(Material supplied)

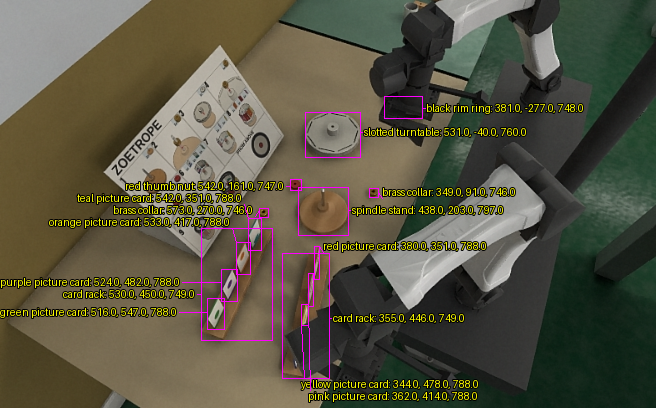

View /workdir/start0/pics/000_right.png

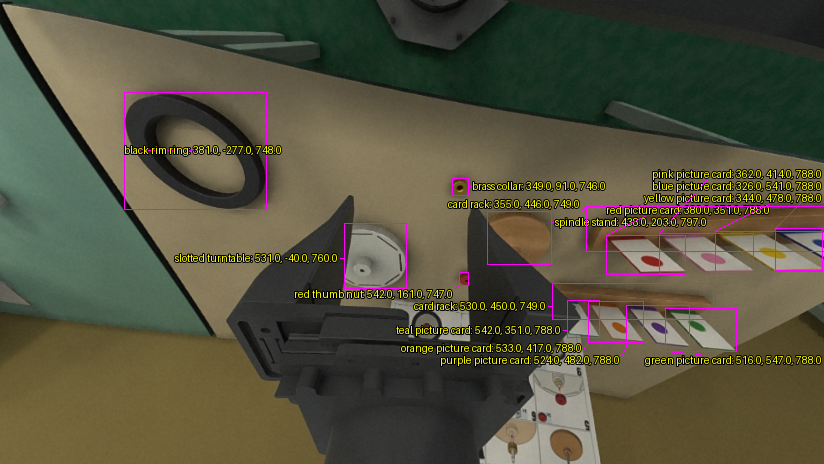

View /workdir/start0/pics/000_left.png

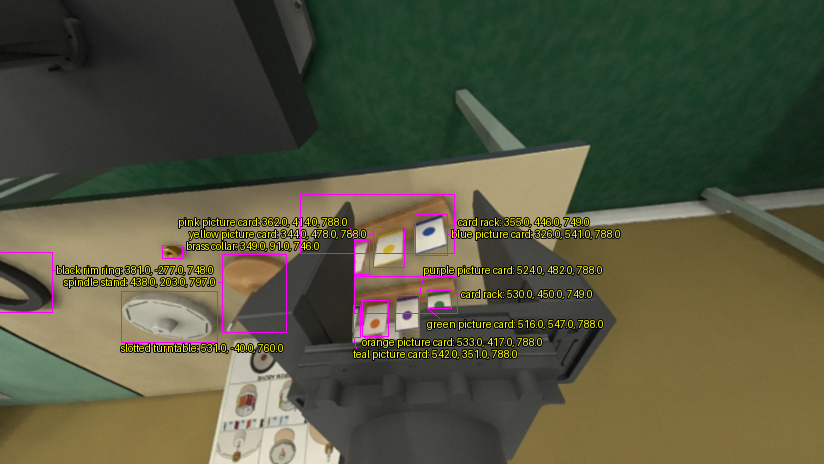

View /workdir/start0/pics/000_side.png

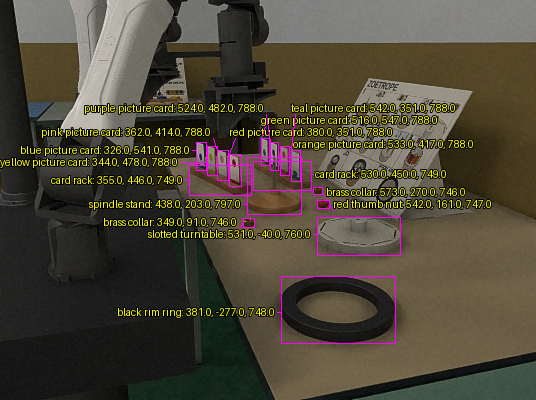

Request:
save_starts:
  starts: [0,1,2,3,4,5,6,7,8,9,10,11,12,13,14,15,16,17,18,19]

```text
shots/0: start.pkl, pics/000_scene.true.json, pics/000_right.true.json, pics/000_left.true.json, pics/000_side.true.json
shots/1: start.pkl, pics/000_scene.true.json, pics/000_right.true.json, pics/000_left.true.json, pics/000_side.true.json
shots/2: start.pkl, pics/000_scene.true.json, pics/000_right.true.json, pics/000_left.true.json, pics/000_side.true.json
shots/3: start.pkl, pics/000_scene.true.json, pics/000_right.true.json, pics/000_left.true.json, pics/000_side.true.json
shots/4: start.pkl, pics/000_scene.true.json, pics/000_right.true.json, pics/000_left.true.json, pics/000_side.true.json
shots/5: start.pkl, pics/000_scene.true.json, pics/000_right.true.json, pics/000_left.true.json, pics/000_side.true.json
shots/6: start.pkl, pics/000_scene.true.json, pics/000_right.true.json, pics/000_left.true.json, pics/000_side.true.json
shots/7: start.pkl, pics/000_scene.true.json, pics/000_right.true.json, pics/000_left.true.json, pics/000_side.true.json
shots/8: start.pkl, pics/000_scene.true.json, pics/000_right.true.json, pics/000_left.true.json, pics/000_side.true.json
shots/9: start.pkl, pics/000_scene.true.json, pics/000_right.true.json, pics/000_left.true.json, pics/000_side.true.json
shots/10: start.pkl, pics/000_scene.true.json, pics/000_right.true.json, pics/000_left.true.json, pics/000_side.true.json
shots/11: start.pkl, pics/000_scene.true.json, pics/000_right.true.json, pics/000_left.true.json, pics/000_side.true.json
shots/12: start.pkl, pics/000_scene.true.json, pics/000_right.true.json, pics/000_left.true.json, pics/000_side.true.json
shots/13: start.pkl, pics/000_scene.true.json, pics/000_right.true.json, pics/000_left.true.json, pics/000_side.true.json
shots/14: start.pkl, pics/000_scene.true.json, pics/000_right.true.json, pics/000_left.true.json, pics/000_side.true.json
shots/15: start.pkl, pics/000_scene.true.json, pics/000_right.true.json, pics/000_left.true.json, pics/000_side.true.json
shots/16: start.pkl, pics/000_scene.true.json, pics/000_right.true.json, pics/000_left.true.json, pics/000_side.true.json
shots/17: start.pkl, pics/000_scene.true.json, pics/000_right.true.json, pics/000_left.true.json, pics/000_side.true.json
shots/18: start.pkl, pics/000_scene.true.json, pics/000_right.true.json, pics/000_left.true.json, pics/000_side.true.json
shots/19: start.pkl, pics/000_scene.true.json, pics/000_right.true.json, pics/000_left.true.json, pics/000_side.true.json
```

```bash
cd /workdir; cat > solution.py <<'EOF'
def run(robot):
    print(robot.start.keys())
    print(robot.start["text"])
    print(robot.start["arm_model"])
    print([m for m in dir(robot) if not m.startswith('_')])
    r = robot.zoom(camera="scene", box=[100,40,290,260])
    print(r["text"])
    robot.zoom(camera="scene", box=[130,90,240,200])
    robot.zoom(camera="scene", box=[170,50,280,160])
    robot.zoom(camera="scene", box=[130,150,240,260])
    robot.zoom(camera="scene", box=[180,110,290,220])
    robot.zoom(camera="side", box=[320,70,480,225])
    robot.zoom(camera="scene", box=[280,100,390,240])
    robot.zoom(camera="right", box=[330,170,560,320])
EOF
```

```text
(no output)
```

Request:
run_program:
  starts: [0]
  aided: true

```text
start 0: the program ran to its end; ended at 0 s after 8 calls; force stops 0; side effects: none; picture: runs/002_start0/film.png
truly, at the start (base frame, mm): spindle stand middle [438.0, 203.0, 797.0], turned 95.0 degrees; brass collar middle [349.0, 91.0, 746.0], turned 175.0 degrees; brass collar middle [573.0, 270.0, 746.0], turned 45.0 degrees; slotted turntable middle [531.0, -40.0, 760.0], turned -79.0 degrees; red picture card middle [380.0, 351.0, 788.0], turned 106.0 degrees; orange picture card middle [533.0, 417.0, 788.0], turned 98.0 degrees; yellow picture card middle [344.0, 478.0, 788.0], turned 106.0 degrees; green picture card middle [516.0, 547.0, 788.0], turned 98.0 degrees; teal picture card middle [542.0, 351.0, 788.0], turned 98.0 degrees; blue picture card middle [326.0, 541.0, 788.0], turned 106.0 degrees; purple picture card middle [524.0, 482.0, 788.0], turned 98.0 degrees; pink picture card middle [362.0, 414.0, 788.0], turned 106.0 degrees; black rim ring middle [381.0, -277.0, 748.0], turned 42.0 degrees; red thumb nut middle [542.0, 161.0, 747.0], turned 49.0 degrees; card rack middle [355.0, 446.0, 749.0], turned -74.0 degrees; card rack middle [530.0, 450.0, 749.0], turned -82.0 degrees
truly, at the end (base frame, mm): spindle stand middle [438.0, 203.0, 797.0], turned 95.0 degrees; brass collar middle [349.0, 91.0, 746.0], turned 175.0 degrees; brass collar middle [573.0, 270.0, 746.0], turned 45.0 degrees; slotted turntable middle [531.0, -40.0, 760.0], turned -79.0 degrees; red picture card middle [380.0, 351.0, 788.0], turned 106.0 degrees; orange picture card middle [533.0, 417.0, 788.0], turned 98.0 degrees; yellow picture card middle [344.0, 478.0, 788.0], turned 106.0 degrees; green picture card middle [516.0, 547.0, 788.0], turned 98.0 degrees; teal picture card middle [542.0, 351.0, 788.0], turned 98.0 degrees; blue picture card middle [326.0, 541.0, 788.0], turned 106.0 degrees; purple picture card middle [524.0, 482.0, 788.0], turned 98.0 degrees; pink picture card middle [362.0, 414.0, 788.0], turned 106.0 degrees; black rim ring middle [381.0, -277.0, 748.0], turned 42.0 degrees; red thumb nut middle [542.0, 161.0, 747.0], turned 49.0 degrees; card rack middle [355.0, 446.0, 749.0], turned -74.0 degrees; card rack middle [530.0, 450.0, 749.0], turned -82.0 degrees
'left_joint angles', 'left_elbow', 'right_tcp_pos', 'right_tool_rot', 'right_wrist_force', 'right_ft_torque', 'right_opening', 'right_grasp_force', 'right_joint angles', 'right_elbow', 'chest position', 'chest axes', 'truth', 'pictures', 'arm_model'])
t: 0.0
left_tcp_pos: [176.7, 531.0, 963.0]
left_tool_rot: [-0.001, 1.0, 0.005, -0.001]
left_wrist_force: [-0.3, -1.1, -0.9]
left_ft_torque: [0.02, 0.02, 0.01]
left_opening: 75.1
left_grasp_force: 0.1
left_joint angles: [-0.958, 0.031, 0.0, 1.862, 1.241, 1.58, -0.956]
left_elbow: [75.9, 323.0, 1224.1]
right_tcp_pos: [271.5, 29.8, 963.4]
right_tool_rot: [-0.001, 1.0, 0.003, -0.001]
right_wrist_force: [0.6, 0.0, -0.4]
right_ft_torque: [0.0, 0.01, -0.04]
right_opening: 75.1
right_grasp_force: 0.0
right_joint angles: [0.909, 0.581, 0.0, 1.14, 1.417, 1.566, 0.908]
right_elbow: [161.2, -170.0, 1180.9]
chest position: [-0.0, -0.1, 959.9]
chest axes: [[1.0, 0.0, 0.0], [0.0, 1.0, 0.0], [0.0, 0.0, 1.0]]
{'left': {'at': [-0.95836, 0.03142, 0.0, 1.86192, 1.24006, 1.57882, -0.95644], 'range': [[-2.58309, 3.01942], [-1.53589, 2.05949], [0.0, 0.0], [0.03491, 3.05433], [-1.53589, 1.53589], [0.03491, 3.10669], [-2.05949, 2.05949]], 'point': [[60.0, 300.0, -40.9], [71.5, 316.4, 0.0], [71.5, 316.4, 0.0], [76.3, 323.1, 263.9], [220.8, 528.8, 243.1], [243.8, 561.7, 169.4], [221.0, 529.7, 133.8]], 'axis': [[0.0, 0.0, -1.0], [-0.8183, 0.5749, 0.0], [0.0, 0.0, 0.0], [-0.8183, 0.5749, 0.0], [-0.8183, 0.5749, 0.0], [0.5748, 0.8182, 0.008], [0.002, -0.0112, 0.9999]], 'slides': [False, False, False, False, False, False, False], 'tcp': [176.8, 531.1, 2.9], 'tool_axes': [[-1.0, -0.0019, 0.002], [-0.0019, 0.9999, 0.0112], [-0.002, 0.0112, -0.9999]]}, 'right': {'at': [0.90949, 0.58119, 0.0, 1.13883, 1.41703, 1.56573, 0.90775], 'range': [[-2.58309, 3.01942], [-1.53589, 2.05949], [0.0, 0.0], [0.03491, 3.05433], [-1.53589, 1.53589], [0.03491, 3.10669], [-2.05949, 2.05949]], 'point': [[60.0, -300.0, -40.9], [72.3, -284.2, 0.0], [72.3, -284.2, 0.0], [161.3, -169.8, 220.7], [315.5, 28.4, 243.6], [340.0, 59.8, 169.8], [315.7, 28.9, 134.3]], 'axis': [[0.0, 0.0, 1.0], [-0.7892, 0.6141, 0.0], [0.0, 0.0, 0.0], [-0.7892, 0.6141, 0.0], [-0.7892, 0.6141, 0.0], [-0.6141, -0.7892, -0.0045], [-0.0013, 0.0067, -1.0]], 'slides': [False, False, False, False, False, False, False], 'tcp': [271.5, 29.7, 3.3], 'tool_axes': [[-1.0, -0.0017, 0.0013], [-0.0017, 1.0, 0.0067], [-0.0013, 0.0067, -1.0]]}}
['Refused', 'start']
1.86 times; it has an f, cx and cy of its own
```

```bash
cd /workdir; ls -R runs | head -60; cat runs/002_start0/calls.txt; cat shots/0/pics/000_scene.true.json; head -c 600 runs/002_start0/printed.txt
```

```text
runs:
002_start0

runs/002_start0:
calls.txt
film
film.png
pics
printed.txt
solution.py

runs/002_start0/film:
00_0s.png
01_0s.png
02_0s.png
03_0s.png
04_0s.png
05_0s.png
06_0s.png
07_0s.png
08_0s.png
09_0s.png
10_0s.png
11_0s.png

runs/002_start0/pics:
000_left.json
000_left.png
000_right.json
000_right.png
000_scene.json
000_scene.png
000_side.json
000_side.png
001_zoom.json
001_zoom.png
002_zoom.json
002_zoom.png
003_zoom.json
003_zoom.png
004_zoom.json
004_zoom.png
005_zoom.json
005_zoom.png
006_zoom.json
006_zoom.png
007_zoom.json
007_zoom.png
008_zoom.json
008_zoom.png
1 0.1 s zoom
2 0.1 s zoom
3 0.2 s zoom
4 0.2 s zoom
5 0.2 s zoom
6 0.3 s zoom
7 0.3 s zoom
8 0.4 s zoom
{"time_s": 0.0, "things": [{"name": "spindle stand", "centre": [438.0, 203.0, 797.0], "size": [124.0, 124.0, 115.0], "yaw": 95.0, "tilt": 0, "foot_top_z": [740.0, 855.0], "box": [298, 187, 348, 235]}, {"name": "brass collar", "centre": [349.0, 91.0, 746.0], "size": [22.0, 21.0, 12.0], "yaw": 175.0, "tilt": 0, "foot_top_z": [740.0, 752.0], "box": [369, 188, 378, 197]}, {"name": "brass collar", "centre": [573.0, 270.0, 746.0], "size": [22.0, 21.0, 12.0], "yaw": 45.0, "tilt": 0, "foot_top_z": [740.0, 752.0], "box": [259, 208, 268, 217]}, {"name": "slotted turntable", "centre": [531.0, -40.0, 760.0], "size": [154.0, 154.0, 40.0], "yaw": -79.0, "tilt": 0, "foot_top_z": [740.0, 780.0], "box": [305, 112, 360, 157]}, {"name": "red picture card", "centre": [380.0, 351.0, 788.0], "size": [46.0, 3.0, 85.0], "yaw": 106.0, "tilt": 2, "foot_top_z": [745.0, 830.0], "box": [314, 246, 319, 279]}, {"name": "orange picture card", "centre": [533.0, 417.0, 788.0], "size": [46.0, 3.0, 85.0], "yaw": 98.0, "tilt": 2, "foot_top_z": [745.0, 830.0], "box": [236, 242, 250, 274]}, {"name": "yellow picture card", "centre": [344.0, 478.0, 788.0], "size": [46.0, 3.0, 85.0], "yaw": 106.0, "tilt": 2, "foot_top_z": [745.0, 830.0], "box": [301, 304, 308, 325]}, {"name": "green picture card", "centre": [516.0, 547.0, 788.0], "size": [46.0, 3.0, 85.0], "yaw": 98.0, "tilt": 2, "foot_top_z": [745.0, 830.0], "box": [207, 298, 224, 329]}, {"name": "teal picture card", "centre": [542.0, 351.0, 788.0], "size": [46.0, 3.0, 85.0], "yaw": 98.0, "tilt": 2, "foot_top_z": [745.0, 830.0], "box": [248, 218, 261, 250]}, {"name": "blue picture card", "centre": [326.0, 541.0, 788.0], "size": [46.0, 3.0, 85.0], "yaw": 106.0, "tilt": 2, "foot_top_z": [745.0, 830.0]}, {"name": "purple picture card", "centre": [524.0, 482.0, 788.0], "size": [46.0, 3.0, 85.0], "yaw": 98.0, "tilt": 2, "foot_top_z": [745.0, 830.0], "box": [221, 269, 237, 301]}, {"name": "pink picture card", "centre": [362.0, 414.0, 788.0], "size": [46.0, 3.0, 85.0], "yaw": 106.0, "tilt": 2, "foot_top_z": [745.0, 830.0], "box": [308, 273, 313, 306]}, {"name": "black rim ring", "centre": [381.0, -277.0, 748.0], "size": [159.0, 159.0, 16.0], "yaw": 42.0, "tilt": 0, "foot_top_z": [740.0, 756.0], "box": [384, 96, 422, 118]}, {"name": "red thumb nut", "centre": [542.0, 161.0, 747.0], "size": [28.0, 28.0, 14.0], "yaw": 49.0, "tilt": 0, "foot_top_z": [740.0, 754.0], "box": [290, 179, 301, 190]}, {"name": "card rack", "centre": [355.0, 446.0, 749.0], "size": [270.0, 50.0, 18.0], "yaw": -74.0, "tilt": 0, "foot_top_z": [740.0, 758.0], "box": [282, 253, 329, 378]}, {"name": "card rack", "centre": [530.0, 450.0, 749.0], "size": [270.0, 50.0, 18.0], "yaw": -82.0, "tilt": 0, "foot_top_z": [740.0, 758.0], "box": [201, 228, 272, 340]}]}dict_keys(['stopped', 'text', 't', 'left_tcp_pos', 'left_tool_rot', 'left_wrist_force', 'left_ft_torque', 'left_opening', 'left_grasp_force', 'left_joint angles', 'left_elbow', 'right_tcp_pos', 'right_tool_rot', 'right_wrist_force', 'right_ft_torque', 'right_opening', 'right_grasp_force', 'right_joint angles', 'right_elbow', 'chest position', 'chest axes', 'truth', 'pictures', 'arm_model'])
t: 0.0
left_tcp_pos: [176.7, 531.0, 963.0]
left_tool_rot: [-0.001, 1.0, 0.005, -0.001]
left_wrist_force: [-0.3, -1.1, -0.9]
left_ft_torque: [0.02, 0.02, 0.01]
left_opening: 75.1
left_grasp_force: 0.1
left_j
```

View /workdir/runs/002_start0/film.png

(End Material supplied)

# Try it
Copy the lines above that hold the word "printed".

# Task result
cd /workdir; ls -R runs | head -60; cat runs/002_start0/calls.txt; cat shots/0/pics/000_scene.true.json; head -c 600 runs/002_start0/printed.txt
printed.txt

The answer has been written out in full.